I quote from RH Lightfoot’s commentary on Mark. “I desire to suggest, in conclusion, that it may be exceptionally difficult for the present generation (and he wrote in 1949) to sympathize with St. Mark's insistence on fear and amazement as the first and inevitable and, up to a point, right result of revelation. One of the most obvious and disturbing phenomena in the religious life … has been the disappearance of the awe or dread or holy fear of God. We of the present older generation are not afraid, as our parents and grandparents always were afraid. It is not a marked feature of religious life today that we work out our own salvation with fear and trembling, Philippians 2:12 (it is the same word that Mark uses for the women), or that we offer service well-pleasing to God with godly fear and awe, Hebrews 12:28 , or that we order our lives, whilst we live here, in reverent fear, 1 Peter 1:17 ”.

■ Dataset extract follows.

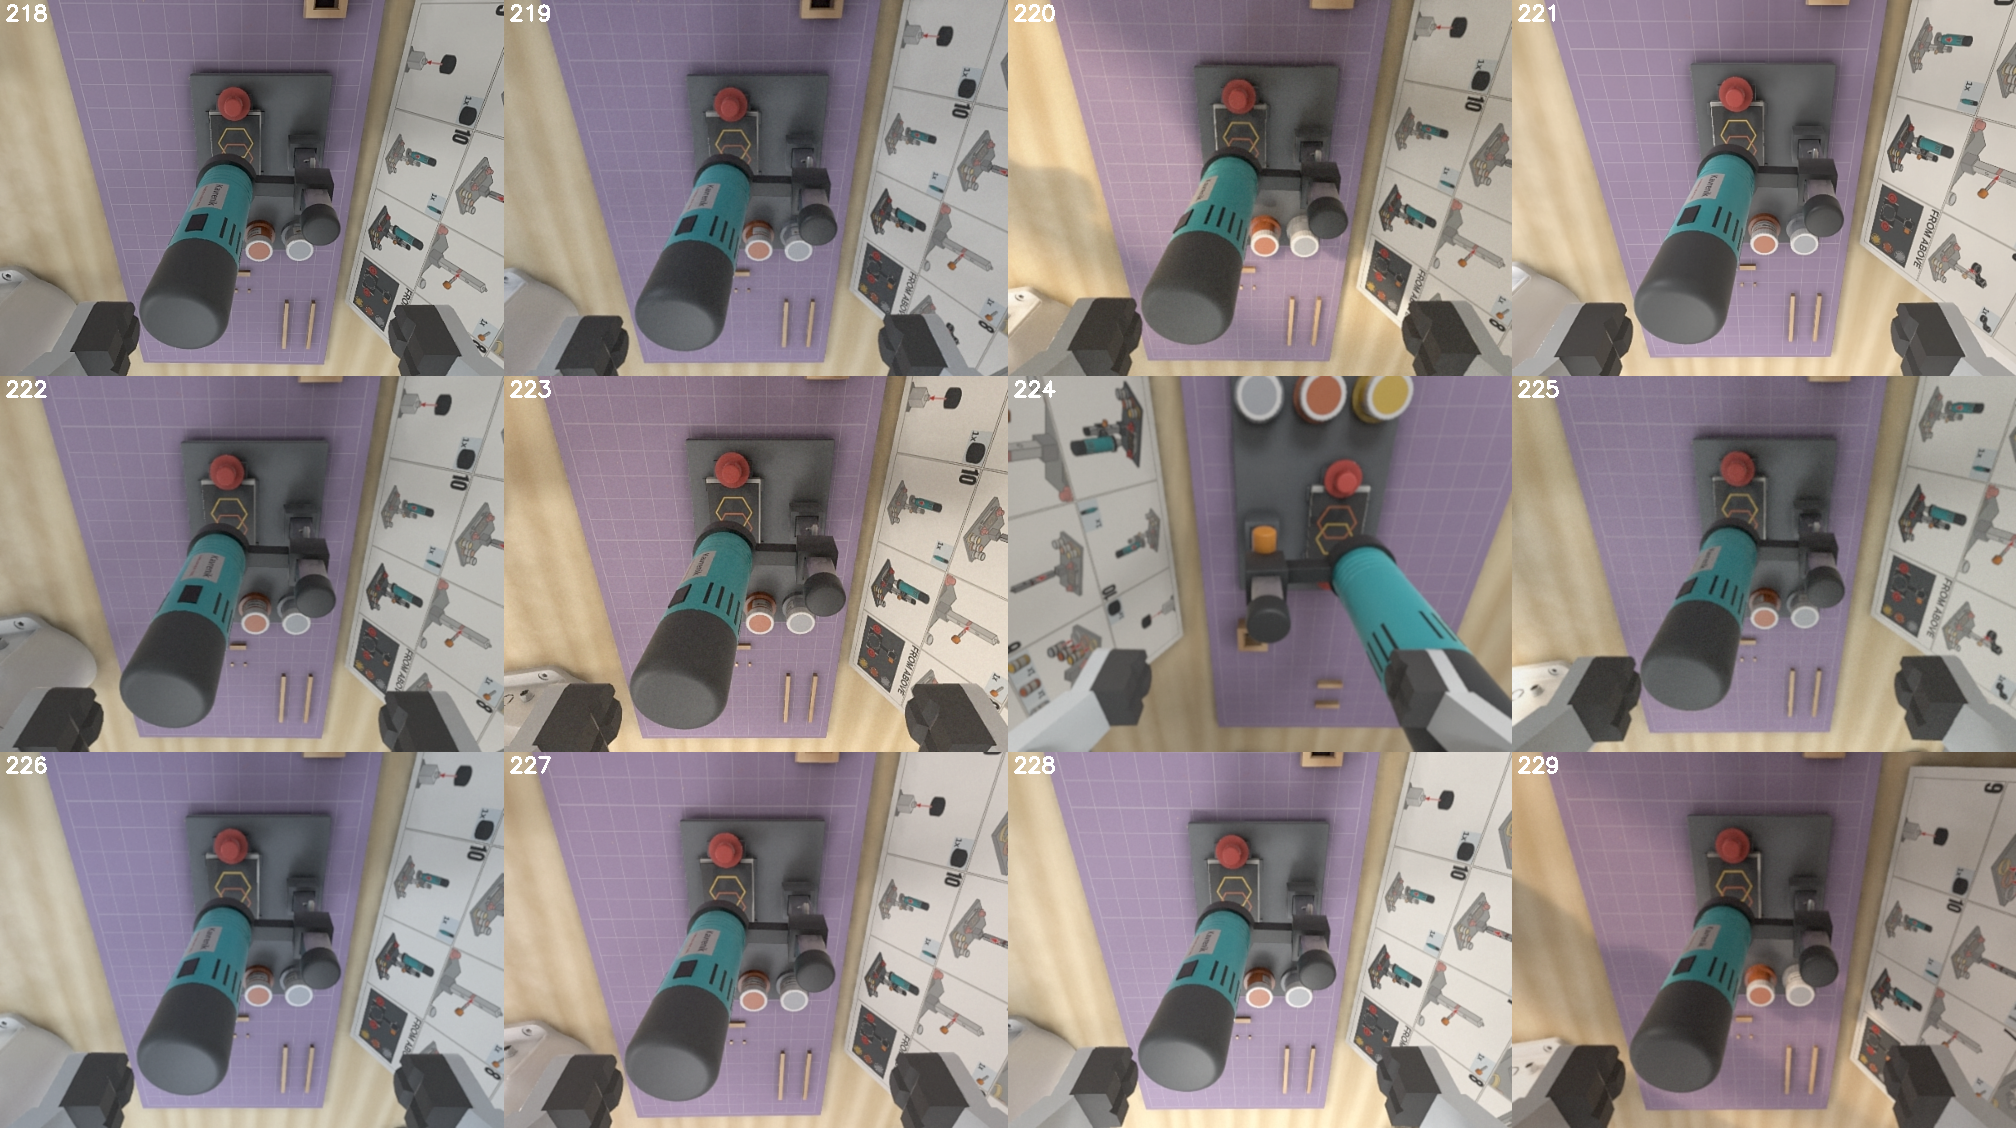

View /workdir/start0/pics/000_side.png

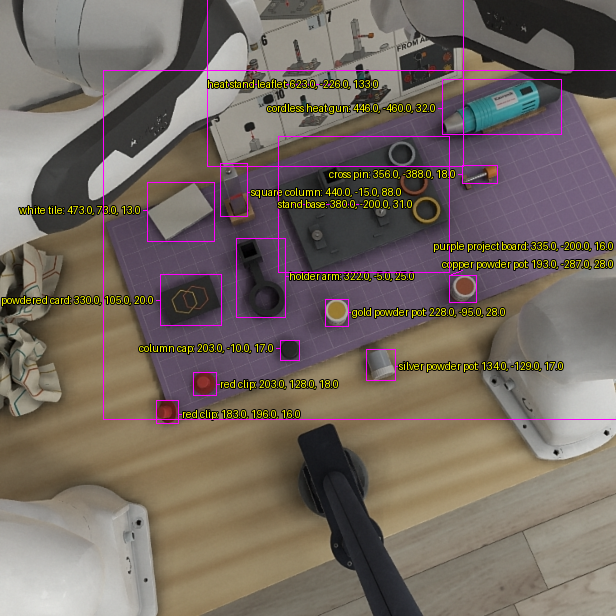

The women came to anoint a dead Jesus behind a solid full stop. They get far more than they bargained.
And so to my final punctuation.
Mark’s gospel finishes with an !
But if we put the dot of the full stop, and the dot of the question mark and the dot of the exclamation mark together, we get
… which, I am told, is an ellipsis. It means that there is so much more to come.
What we thought was a full stop is just the beginning.
The women do tell the disciples. We know that from the other gospels
The disciples do go to Galilee , and they meet Jesus.
And you and I: well look at the stone. Jesus doesn’t remove our stones, but he transforms them. Instead of being full stops, they become openings to something that is new.
The death of our dreams and hopes can be the beginning of a new dream and a new hope: God’s dream and God’s hope for you.
Our own suffering and pain can open up new ways of knowing God and new ways of loving other people.
Our own death becomes the way that we let go of this body of flesh and draw closer to the God who loves us
The death of Jesus means we are forgiven and we can know God.
So take your stone home. Put it on top of the fridge near to the palm cross. Remind yourself that for Jesus the full stop of death was only the beginning of his resurrection to life; that the stone in front of the tomb was rolled away, and that what you think is a full stop is, in fact, just the beginning of an ellipsis, of a new way of life with the risen Lord Jesus.